油断をしていたとは言え、回避することが出来なかったのだから、子供にしては躊躇いの無さも評価できる。
が、所詮は子供だ。あんな細い腕で何人もの屈強なバルト兵達の間を渡り合えるとは到底思えない。
「あんなもん、使い物にならねぇ!」
「どうだろうな?三年間見てきたが、あいつは中々有能だ。それとも、あんたは……使い物にならない様な奴に、そいつを付けられたのか?」
あの場に居なかった男に見透かされて頬の傷口を指摘された事に、シルヴァは返す言葉を失ってしまう。
それを見越していたかのように穏やかな笑みを浮かべていた。
「リオには俺から話しておく。あんたがもし、連れて行こうという意志があるなら、俺の代わりではあるが推薦する」
一方的に言い終えたデイジーは再び何事も無かった様な調子で、リビングへと戻っていった。

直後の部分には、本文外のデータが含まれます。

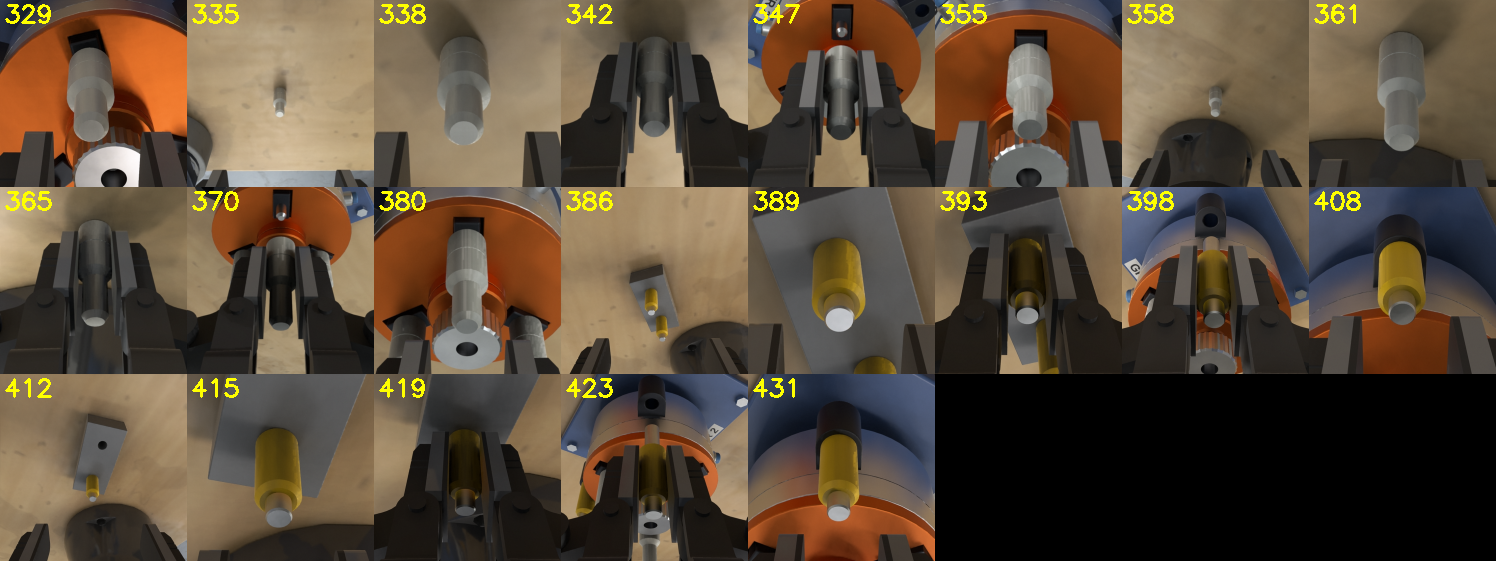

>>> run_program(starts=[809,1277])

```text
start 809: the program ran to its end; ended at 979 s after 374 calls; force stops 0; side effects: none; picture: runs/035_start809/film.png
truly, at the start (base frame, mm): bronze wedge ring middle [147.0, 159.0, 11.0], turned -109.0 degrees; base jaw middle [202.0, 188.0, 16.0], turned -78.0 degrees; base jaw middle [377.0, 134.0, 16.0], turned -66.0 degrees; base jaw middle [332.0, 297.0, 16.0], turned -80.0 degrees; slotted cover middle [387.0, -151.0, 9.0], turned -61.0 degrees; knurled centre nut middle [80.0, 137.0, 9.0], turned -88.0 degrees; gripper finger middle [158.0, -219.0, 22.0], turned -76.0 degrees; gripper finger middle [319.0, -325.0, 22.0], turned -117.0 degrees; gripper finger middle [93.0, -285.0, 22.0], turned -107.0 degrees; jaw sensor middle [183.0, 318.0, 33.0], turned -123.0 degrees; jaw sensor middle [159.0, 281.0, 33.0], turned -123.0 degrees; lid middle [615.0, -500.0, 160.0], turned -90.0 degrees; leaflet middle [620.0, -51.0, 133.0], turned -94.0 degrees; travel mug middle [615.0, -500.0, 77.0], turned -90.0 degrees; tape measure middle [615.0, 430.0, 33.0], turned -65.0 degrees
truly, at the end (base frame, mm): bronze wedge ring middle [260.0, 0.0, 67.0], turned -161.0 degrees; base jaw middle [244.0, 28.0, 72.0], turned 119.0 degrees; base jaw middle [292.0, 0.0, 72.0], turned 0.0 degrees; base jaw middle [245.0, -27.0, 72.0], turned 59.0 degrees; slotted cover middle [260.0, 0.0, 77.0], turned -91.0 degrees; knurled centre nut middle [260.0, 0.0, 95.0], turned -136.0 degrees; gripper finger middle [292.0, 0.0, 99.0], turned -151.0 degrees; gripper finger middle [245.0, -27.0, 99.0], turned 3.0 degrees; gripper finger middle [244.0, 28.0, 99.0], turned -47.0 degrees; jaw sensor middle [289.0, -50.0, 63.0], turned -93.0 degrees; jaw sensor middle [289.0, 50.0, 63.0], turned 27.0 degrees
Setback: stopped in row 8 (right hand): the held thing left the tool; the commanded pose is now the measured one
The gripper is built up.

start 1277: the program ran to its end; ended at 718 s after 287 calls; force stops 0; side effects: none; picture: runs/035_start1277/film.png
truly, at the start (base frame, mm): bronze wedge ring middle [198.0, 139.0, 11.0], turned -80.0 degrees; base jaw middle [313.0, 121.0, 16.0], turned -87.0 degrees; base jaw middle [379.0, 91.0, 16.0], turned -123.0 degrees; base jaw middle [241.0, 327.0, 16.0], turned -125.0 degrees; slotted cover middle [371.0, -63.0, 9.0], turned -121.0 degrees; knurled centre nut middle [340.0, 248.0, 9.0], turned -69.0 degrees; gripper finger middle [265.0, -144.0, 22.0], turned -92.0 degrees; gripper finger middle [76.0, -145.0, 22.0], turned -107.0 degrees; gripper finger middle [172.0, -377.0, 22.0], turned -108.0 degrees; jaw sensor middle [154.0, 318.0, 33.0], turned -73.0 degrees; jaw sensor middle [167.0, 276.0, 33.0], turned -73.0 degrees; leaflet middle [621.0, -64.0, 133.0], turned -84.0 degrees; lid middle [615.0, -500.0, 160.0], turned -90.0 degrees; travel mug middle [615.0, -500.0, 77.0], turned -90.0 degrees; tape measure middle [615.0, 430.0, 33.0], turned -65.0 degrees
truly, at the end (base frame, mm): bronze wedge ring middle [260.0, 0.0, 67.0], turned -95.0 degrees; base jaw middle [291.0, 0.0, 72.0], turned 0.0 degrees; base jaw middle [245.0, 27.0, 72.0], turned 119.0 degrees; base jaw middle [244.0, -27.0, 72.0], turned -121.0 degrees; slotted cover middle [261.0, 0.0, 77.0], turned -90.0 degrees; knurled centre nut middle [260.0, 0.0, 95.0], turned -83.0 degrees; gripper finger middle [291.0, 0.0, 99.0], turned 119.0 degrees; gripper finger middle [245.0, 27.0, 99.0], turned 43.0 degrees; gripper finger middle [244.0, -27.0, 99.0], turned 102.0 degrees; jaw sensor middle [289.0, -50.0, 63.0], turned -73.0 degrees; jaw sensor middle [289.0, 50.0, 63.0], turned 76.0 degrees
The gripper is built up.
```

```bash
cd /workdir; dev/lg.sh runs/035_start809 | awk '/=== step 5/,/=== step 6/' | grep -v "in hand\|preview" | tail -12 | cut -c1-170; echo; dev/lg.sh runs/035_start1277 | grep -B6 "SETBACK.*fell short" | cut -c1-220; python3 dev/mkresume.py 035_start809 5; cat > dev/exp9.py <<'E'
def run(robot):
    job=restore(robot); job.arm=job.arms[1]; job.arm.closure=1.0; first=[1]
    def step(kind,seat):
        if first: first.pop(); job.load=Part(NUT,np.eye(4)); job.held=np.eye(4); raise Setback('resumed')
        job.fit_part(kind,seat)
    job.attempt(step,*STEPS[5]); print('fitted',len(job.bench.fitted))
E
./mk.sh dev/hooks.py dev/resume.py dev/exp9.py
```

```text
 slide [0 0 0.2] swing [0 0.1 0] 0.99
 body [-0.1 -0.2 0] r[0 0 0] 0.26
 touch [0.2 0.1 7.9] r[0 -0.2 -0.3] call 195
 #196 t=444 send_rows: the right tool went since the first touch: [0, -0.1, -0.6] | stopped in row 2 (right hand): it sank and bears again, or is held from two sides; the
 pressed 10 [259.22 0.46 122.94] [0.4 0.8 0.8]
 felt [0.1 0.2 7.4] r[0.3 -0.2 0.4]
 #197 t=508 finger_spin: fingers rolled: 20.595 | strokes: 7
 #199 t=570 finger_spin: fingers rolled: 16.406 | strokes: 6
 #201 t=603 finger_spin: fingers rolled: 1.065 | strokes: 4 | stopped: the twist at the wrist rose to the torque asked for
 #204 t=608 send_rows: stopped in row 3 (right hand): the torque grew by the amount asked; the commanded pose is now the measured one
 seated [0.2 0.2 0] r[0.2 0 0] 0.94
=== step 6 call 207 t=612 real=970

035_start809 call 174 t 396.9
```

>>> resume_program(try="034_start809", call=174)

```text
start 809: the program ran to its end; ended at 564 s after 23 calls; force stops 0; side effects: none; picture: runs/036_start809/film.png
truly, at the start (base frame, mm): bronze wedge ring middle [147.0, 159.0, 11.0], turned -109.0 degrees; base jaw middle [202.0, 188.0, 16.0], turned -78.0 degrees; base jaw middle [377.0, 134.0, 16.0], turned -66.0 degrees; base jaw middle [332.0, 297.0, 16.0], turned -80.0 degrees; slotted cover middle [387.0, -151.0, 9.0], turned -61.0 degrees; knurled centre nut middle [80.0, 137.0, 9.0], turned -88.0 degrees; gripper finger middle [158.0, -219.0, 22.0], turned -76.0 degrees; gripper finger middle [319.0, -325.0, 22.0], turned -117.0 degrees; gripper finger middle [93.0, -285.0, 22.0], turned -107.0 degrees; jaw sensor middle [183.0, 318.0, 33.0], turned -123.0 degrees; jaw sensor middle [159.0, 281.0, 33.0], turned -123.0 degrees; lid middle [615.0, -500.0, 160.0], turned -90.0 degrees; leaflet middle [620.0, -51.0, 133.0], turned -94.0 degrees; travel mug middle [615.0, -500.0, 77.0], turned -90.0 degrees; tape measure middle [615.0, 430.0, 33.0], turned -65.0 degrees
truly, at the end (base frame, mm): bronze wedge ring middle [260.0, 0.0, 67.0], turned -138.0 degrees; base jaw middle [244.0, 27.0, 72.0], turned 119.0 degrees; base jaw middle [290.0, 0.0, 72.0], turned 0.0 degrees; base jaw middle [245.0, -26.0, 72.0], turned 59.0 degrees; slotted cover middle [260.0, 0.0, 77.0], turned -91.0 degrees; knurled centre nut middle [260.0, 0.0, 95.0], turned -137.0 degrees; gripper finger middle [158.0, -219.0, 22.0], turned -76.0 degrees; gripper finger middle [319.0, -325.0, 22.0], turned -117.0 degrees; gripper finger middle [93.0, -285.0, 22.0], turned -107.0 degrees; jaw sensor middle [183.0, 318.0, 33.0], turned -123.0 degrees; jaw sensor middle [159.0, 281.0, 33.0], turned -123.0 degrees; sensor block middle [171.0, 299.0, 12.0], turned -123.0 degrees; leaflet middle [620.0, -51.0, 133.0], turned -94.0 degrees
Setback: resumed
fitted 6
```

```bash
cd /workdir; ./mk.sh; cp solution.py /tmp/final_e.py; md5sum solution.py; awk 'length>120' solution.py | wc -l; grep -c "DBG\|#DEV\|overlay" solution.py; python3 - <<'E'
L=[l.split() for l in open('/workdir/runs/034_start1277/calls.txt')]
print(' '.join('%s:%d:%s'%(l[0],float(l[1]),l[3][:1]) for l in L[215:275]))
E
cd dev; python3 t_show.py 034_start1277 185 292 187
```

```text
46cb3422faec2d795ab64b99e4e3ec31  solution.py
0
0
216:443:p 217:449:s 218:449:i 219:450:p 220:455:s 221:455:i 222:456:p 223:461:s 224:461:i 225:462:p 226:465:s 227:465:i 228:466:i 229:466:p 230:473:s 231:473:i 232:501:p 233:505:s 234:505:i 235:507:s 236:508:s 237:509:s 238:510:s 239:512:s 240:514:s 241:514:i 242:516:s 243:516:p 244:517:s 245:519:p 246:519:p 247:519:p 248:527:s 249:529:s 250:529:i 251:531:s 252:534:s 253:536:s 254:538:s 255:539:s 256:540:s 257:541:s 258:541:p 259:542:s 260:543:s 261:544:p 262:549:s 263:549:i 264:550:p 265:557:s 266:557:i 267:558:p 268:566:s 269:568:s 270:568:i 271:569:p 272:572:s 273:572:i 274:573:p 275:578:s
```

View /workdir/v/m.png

残ったシルヴァは思わず頭を抱える。自分でも驚くほどに気力が抜けた様なため息が零れていた。
三年間、デイジーの言葉を追いかけてきて、ついに居場所を突き止めた。
しかし、当の本人に薦められたのは、まだ小さな子供一人。
妻である女は、家族の為にデイジーは此処に残るのでは無いかと口にしていたが、あの子供を薦めてきた今、それすらも疑わしい様に思えてくる。
結局、デイジーという男が一体何を目的にバルトから逃げたのか、パルバナで生きているのか、更に闇に覆われるように見えなくなっていく。
「あいつは……一体、何がしてぇんだ……」
一人誰に告げる事も無く呟いた三年間の本音が、シルヴァの口をついては行き場を無くし消えていくのだった。